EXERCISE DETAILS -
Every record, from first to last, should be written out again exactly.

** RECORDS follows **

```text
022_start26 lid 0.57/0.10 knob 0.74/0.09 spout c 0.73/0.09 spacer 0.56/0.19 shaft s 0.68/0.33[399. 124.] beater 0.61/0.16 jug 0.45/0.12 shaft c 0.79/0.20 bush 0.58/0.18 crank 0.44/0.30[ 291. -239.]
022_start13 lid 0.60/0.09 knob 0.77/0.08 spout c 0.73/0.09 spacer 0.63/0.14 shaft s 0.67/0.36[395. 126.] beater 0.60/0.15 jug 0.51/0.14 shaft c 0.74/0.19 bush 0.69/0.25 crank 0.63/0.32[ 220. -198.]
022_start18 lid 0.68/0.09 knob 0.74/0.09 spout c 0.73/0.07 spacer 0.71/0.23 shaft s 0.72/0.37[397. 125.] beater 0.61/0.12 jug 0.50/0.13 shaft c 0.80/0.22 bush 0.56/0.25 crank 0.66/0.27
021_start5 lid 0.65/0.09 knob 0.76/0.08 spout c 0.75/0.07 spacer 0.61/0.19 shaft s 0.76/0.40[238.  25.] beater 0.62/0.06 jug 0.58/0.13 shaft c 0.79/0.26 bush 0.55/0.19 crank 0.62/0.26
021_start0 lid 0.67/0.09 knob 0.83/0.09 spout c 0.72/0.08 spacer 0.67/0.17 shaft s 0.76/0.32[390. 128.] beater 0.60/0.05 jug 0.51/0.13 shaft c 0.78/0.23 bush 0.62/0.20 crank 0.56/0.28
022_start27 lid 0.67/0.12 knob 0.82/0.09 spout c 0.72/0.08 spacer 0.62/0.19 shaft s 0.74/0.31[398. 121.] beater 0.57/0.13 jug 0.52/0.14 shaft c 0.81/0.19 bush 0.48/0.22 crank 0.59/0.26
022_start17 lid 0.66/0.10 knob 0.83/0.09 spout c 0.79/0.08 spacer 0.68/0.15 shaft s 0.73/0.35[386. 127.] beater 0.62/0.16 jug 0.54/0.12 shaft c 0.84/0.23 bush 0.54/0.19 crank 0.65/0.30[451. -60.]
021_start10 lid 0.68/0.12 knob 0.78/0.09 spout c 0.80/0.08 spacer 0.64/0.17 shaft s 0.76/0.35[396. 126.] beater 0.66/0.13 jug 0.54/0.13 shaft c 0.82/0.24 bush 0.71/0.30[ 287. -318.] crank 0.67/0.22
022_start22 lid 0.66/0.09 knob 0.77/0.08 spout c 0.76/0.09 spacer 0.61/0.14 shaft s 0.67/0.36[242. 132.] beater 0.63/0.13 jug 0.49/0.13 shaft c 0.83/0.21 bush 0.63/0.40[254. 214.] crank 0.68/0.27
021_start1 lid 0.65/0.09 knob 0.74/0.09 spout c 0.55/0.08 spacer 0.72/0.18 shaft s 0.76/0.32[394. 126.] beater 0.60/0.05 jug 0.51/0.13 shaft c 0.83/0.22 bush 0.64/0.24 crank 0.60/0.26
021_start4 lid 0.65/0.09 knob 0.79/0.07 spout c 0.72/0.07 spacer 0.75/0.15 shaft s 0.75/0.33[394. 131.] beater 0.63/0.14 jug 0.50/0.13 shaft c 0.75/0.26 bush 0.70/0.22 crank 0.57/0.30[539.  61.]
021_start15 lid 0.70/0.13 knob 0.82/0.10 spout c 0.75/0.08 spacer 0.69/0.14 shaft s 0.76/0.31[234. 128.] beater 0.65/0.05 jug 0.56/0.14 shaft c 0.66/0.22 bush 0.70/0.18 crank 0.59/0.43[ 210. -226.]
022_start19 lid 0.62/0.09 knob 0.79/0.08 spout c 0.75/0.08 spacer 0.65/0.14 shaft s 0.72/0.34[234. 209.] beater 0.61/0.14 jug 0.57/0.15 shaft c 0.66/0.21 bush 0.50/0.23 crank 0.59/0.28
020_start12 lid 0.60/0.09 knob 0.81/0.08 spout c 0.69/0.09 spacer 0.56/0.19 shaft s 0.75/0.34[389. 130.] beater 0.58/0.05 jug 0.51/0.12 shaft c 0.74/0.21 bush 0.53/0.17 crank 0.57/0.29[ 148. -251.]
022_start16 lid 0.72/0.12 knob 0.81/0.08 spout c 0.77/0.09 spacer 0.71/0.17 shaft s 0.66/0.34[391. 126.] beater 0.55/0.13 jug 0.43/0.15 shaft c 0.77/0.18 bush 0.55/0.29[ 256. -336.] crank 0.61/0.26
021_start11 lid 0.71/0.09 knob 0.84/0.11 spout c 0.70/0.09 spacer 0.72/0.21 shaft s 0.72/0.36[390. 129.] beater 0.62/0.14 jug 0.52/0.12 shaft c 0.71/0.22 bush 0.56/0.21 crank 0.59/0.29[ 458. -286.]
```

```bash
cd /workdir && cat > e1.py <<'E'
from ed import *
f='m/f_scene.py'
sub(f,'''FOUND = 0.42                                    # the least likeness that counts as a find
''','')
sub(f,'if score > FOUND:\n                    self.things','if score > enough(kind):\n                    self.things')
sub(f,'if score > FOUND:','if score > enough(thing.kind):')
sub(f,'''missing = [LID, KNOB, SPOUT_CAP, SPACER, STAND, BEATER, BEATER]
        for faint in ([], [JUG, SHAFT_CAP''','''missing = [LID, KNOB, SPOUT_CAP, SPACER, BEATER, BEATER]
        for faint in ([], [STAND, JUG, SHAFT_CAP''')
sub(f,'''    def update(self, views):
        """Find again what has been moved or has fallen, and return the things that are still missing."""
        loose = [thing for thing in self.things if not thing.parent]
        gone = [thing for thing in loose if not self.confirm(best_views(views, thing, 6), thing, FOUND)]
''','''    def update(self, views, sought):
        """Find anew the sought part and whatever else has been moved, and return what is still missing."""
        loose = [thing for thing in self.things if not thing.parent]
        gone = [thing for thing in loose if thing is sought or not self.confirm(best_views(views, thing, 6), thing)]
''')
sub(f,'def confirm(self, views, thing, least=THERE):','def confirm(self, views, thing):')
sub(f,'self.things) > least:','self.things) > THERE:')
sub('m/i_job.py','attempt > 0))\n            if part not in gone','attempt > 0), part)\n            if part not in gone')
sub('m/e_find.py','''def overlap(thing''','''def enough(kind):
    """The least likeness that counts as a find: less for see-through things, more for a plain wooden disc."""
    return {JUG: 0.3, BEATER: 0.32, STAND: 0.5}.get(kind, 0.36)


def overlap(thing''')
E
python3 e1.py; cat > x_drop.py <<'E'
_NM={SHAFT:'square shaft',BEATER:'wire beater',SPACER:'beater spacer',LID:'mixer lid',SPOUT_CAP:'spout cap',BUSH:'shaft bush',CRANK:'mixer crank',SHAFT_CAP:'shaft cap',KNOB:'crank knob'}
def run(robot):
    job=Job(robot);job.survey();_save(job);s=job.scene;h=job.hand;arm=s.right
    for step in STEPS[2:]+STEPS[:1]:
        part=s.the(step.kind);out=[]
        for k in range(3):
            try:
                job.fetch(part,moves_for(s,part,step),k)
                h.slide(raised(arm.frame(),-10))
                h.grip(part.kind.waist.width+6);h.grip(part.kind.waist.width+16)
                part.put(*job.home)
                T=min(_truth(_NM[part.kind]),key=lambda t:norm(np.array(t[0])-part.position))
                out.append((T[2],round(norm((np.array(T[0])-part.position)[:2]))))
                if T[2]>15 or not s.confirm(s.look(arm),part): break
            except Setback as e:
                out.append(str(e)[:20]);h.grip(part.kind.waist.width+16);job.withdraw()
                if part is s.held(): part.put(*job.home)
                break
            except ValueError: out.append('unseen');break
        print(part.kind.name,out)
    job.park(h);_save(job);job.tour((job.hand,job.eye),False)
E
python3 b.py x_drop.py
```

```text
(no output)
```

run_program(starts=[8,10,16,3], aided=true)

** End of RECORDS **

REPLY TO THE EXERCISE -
```text
022_start26 lid 0.57/0.10 knob 0.74/0.09 spout c 0.73/0.09 spacer 0.56/0.19 shaft s 0.68/0.33[399. 124.] beater 0.61/0.16 jug 0.45/0.12 shaft c 0.79/0.20 bush 0.58/0.18 crank 0.44/0.30[ 291. -239.]
022_start13 lid 0.60/0.09 knob 0.77/0.08 spout c 0.73/0.09 spacer 0.63/0.14 shaft s 0.67/0.36[395. 126.] beater 0.60/0.15 jug 0.51/0.14 shaft c 0.74/0.19 bush 0.69/0.25 crank 0.63/0.32[ 220. -198.]
022_start18 lid 0.68/0.09 knob 0.74/0.09 spout c 0.73/0.07 spacer 0.71/0.23 shaft s 0.72/0.37[397. 125.] beater 0.61/0.12 jug 0.50/0.13 shaft c 0.80/0.22 bush 0.56/0.25 crank 0.66/0.27
021_start5 lid 0.65/0.09 knob 0.76/0.08 spout c 0.75/0.07 spacer 0.61/0.19 shaft s 0.76/0.40[238.  25.] beater 0.62/0.06 jug 0.58/0.13 shaft c 0.79/0.26 bush 0.55/0.19 crank 0.62/0.26
021_start0 lid 0.67/0.09 knob 0.83/0.09 spout c 0.72/0.08 spacer 0.67/0.17 shaft s 0.76/0.32[390. 128.] beater 0.60/0.05 jug 0.51/0.13 shaft c 0.78/0.23 bush 0.62/0.20 crank 0.56/0.28
022_start27 lid 0.67/0.12 knob 0.82/0.09 spout c 0.72/0.08 spacer 0.62/0.19 shaft s 0.74/0.31[398. 121.] beater 0.57/0.13 jug 0.52/0.14 shaft c 0.81/0.19 bush 0.48/0.22 crank 0.59/0.26
022_start17 lid 0.66/0.10 knob 0.83/0.09 spout c 0.79/0.08 spacer 0.68/0.15 shaft s 0.73/0.35[386. 127.] beater 0.62/0.16 jug 0.54/0.12 shaft c 0.84/0.23 bush 0.54/0.19 crank 0.65/0.30[451. -60.]
021_start10 lid 0.68/0.12 knob 0.78/0.09 spout c 0.80/0.08 spacer 0.64/0.17 shaft s 0.76/0.35[396. 126.] beater 0.66/0.13 jug 0.54/0.13 shaft c 0.82/0.24 bush 0.71/0.30[ 287. -318.] crank 0.67/0.22
022_start22 lid 0.66/0.09 knob 0.77/0.08 spout c 0.76/0.09 spacer 0.61/0.14 shaft s 0.67/0.36[242. 132.] beater 0.63/0.13 jug 0.49/0.13 shaft c 0.83/0.21 bush 0.63/0.40[254. 214.] crank 0.68/0.27
021_start1 lid 0.65/0.09 knob 0.74/0.09 spout c 0.55/0.08 spacer 0.72/0.18 shaft s 0.76/0.32[394. 126.] beater 0.60/0.05 jug 0.51/0.13 shaft c 0.83/0.22 bush 0.64/0.24 crank 0.60/0.26
021_start4 lid 0.65/0.09 knob 0.79/0.07 spout c 0.72/0.07 spacer 0.75/0.15 shaft s 0.75/0.33[394. 131.] beater 0.63/0.14 jug 0.50/0.13 shaft c 0.75/0.26 bush 0.70/0.22 crank 0.57/0.30[539.  61.]
021_start15 lid 0.70/0.13 knob 0.82/0.10 spout c 0.75/0.08 spacer 0.69/0.14 shaft s 0.76/0.31[234. 128.] beater 0.65/0.05 jug 0.56/0.14 shaft c 0.66/0.22 bush 0.70/0.18 crank 0.59/0.43[ 210. -226.]
022_start19 lid 0.62/0.09 knob 0.79/0.08 spout c 0.75/0.08 spacer 0.65/0.14 shaft s 0.72/0.34[234. 209.] beater 0.61/0.14 jug 0.57/0.15 shaft c 0.66/0.21 bush 0.50/0.23 crank 0.59/0.28
020_start12 lid 0.60/0.09 knob 0.81/0.08 spout c 0.69/0.09 spacer 0.56/0.19 shaft s 0.75/0.34[389. 130.] beater 0.58/0.05 jug 0.51/0.12 shaft c 0.74/0.21 bush 0.53/0.17 crank 0.57/0.29[ 148. -251.]
022_start16 lid 0.72/0.12 knob 0.81/0.08 spout c 0.77/0.09 spacer 0.71/0.17 shaft s 0.66/0.34[391. 126.] beater 0.55/0.13 jug 0.43/0.15 shaft c 0.77/0.18 bush 0.55/0.29[ 256. -336.] crank 0.61/0.26
021_start11 lid 0.71/0.09 knob 0.84/0.11 spout c 0.70/0.09 spacer 0.72/0.21 shaft s 0.72/0.36[390. 129.] beater 0.62/0.14 jug 0.52/0.12 shaft c 0.71/0.22 bush 0.56/0.21 crank 0.59/0.29[ 458. -286.]
```

```bash
cd /workdir && cat > e1.py <<'E'
from ed import *
f='m/f_scene.py'
sub(f,'''FOUND = 0.42                                    # the least likeness that counts as a find
''','')
sub(f,'if score > FOUND:\n                    self.things','if score > enough(kind):\n                    self.things')
sub(f,'if score > FOUND:','if score > enough(thing.kind):')
sub(f,'''missing = [LID, KNOB, SPOUT_CAP, SPACER, STAND, BEATER, BEATER]
        for faint in ([], [JUG, SHAFT_CAP''','''missing = [LID, KNOB, SPOUT_CAP, SPACER, BEATER, BEATER]
        for faint in ([], [STAND, JUG, SHAFT_CAP''')
sub(f,'''    def update(self, views):
        """Find again what has been moved or has fallen, and return the things that are still missing."""
        loose = [thing for thing in self.things if not thing.parent]
        gone = [thing for thing in loose if not self.confirm(best_views(views, thing, 6), thing, FOUND)]
''','''    def update(self, views, sought):
        """Find anew the sought part and whatever else has been moved, and return what is still missing."""
        loose = [thing for thing in self.things if not thing.parent]
        gone = [thing for thing in loose if thing is sought or not self.confirm(best_views(views, thing, 6), thing)]
''')
sub(f,'def confirm(self, views, thing, least=THERE):','def confirm(self, views, thing):')
sub(f,'self.things) > least:','self.things) > THERE:')
sub('m/i_job.py','attempt > 0))\n            if part not in gone','attempt > 0), part)\n            if part not in gone')
sub('m/e_find.py','''def overlap(thing''','''def enough(kind):
    """The least likeness that counts as a find: less for see-through things, more for a plain wooden disc."""
    return {JUG: 0.3, BEATER: 0.32, STAND: 0.5}.get(kind, 0.36)


def overlap(thing''')
E
python3 e1.py; cat > x_drop.py <<'E'
_NM={SHAFT:'square shaft',BEATER:'wire beater',SPACER:'beater spacer',LID:'mixer lid',SPOUT_CAP:'spout cap',BUSH:'shaft bush',CRANK:'mixer crank',SHAFT_CAP:'shaft cap',KNOB:'crank knob'}
def run(robot):
    job=Job(robot);job.survey();_save(job);s=job.scene;h=job.hand;arm=s.right
    for step in STEPS[2:]+STEPS[:1]:
        part=s.the(step.kind);out=[]
        for k in range(3):
            try:
                job.fetch(part,moves_for(s,part,step),k)
                h.slide(raised(arm.frame(),-10))
                h.grip(part.kind.waist.width+6);h.grip(part.kind.waist.width+16)
                part.put(*job.home)
                T=min(_truth(_NM[part.kind]),key=lambda t:norm(np.array(t[0])-part.position))
                out.append((T[2],round(norm((np.array(T[0])-part.position)[:2]))))
                if T[2]>15 or not s.confirm(s.look(arm),part): break
            except Setback as e:
                out.append(str(e)[:20]);h.grip(part.kind.waist.width+16);job.withdraw()
                if part is s.held(): part.put(*job.home)
                break
            except ValueError: out.append('unseen');break
        print(part.kind.name,out)
    job.park(h);_save(job);job.tour((job.hand,job.eye),False)
E
python3 b.py x_drop.py
```

```text
(no output)
```

run_program(starts=[8,10,16,3], aided=true)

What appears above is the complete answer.